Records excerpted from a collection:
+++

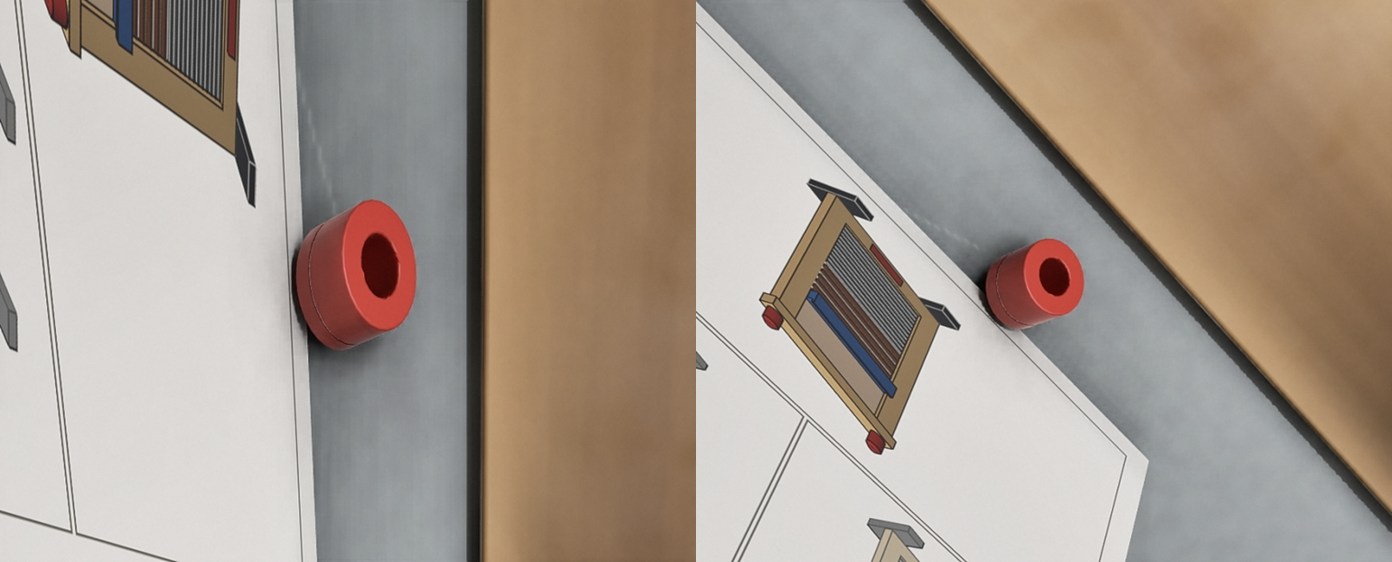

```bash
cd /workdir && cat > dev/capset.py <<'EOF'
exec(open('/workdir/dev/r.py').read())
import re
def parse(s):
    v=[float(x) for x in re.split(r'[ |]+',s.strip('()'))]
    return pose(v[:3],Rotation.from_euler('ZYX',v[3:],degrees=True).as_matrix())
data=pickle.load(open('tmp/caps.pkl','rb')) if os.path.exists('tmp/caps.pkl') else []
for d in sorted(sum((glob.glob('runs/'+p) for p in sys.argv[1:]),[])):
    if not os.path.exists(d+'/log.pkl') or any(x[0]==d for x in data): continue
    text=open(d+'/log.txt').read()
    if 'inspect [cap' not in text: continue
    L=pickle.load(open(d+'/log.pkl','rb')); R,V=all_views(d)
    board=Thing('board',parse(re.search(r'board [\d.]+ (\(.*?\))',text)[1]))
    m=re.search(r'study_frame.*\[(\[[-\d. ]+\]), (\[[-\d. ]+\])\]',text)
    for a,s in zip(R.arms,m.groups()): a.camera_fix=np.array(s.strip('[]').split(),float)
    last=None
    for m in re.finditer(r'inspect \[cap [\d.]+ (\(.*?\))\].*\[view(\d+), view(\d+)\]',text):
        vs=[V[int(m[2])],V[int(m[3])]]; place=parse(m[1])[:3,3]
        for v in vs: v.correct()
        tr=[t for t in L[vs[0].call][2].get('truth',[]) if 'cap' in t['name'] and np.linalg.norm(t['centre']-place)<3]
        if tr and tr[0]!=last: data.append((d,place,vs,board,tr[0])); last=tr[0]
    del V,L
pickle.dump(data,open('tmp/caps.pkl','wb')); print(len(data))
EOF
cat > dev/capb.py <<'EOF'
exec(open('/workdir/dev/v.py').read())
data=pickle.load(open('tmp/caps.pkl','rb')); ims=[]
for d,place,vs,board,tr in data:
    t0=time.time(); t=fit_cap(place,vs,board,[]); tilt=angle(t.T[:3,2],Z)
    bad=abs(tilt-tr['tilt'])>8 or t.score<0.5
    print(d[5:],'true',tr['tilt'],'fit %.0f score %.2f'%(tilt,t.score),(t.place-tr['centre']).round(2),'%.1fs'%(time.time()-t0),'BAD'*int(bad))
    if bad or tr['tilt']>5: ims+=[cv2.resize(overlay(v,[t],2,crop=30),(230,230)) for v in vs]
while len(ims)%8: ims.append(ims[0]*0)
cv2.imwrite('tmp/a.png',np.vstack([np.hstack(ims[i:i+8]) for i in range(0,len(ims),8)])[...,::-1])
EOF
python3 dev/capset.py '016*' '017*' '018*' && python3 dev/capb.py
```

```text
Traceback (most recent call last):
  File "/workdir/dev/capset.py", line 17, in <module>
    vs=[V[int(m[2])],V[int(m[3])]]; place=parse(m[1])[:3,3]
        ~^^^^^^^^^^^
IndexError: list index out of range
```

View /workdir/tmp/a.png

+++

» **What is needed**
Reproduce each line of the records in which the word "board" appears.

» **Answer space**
    board=Thing('board',parse(re.search(r'board [\d.]+ (\(.*?\))',text)[1]))
        if tr and tr[0]!=last: data.append((d,place,vs,board,tr[0])); last=tr[0]
for d,place,vs,board,tr in data:
    t0=time.time(); t=fit_cap(place,vs,board,[]); tilt=angle(t.T[:3,2],Z)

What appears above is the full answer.